なのでジャッキーは製作側と戦い、アジア圏で公開するバージョンを自ら改訂する権利を勝ち取り、自腹を切って再撮影&再編集を決行したそうで、私が当時劇場で観たのは恐らくその改訂版。今回、女性のヌードシーンを観て「あれっ? こんなシーンあったっけ?」って驚いたんだけど、DVDに収録されてるのはどうやら改訂前のアメリカ公開版みたいです。
そんなこんなで、ジャッキー・ファンの皆さんが本作を支持しない理由はよく解るんだけど、私はあまりに健全すぎるジャッキー映画(というよりジャッキーが演じるキャラ)が鼻について観なくなっちゃったクチなので、ダーティハリーの真似事をやらされてる本作のジャッキーは新鮮で逆に支持したくなります。

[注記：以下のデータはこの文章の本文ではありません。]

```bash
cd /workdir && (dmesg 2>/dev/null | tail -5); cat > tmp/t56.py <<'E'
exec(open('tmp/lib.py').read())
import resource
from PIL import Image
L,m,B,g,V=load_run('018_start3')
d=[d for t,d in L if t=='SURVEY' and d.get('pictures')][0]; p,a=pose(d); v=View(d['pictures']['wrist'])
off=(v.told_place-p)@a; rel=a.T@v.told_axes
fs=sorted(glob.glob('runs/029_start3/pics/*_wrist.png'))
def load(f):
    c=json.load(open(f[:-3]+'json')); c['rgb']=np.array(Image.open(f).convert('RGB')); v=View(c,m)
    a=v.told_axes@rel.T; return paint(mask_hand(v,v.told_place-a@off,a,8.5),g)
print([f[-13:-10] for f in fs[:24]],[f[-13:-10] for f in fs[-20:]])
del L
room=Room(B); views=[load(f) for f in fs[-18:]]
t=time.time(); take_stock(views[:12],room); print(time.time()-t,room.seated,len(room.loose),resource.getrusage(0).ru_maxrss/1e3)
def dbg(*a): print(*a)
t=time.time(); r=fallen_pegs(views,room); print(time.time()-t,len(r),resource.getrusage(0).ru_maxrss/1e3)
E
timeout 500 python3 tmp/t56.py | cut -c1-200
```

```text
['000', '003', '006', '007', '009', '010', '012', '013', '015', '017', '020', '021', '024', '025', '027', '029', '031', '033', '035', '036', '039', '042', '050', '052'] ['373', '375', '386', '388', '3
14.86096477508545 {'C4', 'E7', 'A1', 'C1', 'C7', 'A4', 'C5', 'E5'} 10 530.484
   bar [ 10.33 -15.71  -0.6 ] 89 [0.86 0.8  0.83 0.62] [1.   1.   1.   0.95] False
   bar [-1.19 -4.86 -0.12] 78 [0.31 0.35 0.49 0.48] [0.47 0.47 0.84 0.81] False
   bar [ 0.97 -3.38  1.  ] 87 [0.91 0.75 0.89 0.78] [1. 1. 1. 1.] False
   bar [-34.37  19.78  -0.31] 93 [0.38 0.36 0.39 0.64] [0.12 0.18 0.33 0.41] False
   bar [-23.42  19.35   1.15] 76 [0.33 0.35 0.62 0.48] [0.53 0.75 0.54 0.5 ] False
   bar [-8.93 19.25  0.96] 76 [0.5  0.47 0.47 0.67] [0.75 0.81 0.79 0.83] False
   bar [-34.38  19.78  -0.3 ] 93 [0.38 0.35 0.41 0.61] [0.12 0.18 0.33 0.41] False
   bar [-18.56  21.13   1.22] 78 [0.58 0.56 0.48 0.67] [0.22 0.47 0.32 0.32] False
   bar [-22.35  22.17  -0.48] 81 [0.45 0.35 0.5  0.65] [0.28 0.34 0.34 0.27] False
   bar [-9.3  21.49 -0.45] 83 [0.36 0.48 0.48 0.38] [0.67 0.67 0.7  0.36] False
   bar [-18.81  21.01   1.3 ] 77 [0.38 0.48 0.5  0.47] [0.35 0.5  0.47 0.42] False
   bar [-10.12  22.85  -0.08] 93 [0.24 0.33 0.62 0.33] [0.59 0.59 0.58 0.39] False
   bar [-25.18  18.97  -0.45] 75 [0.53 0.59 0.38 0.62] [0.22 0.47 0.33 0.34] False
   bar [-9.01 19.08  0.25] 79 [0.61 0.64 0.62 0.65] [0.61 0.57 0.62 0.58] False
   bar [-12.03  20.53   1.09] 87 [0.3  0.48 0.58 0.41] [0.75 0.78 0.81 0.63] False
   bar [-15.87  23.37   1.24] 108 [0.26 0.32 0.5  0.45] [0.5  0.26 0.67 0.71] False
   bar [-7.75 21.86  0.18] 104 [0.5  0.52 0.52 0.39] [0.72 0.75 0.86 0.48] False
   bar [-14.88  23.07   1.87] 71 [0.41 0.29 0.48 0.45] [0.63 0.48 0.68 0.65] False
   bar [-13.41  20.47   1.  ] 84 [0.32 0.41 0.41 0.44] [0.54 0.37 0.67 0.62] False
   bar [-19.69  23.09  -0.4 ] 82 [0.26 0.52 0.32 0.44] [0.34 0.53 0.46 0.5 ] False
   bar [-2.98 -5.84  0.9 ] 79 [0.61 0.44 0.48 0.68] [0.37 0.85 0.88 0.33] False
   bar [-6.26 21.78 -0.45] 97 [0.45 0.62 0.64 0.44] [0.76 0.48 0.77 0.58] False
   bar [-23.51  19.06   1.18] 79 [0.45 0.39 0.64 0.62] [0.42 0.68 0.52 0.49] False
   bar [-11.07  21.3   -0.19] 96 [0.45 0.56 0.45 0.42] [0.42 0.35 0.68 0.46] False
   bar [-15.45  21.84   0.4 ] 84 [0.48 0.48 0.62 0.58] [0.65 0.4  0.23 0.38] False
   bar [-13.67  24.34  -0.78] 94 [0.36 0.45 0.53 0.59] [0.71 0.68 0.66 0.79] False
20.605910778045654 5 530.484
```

ジャッキー映画として観れば、ドンパチがメインの本作は確かに物足りない。けど、いかにもアメリカンなポリスムービーにジャッキー・チェンが出てる違和感こそが、今となっては唯一無二の見所になってると私は思います。
しかしそれにしても、ジャッキーが若い! スタローン先生もシュワちゃんもみんな若い! で、みんな還暦をとっくに過ぎた今でも現役アクションスターなんだから、ほんとに凄い!
実際に香港で起きた不動産王誘拐事件をモデルにした映画でして、それこそジャッキー映画によくあるコミカルさのない作品ですが、自分は好きです。
「プロテクター」も見てみようかな…。